Read The Wars of Watergate Online
Authors: Stanley I. Kutler
President Nixon and his men also considered direct action, less subtle and including physical force, against “enemies.” During antiwar demonstrations in Washington in May 1971, Haldeman told the President that Charles Colson would use his connections with the Teamsters’ Union and hire some “thugs” to attack the protesters. Haldeman’s enthusiasm was unmistakable: “Murderers. Guys that really, you know, that’s what they really do. Like … the regular strikebusters-type and all that … and then they’re gonna beat the [obscenity] out of some of these people. And, uh, and hope they really hurt ’em.” Nixon enthusiastically chimed in: those “guys” would “go in and knock their [the demonstrators’] heads off.” His contempt was obvious: “These people try something, bust ’em,” he added. Haldeman also emphasized the public-relations concern, noting that the television networks had shown some “good footage” of the unruly mobs. Nixon was anxious that the demonstrators be caught attacking the flag or carrying one upside down. Haldeman was pleased that the convicted ringleaders of the 1968 Chicago demonstrations had been involved in the current protests. “Aren’t the Chicago Seven all Jews?” the President asked. (They were not.)

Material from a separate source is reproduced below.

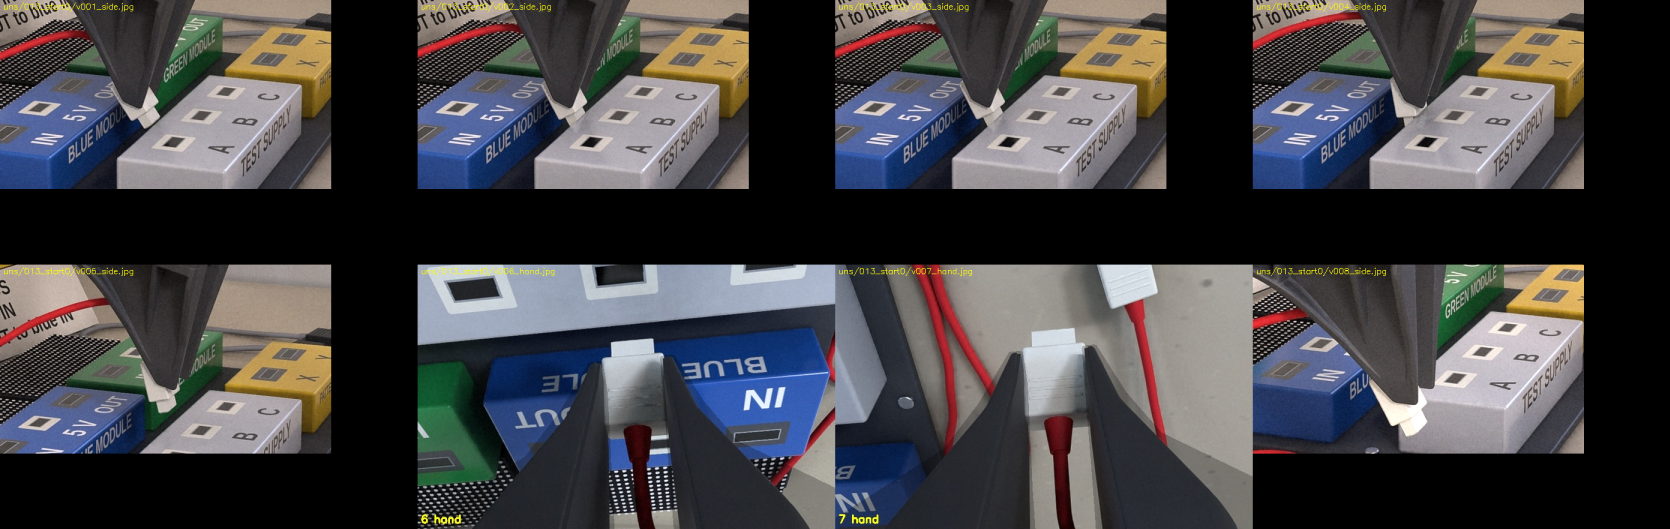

The two men had a wide-ranging discussion of political “dirty tricks” that various aides had organized. Haldeman mentioned that Dwight Chapin, the President’s appointments secretary, had been in touch with “a guy that … we’re going to use … for the campaign next year.” The man—undoubtedly Donald Segretti—already had worked against Senator Muskie, then considered to be Nixon’s most likely opponent in 1972. Nixon and Haldeman were particularly pleased and amused by Colson’s attempts to disrupt Muskie’s campaign. Haldeman, with obvious relish, reported that Colson had “got a lot done that he hasn’t been caught at.” Nixon and Haldeman laughed throughout the exchange. But in that compartmentalized White House world, Haldeman was equally glad to report that “we got some stuff that he [Colson] doesn’t know anything about, too.”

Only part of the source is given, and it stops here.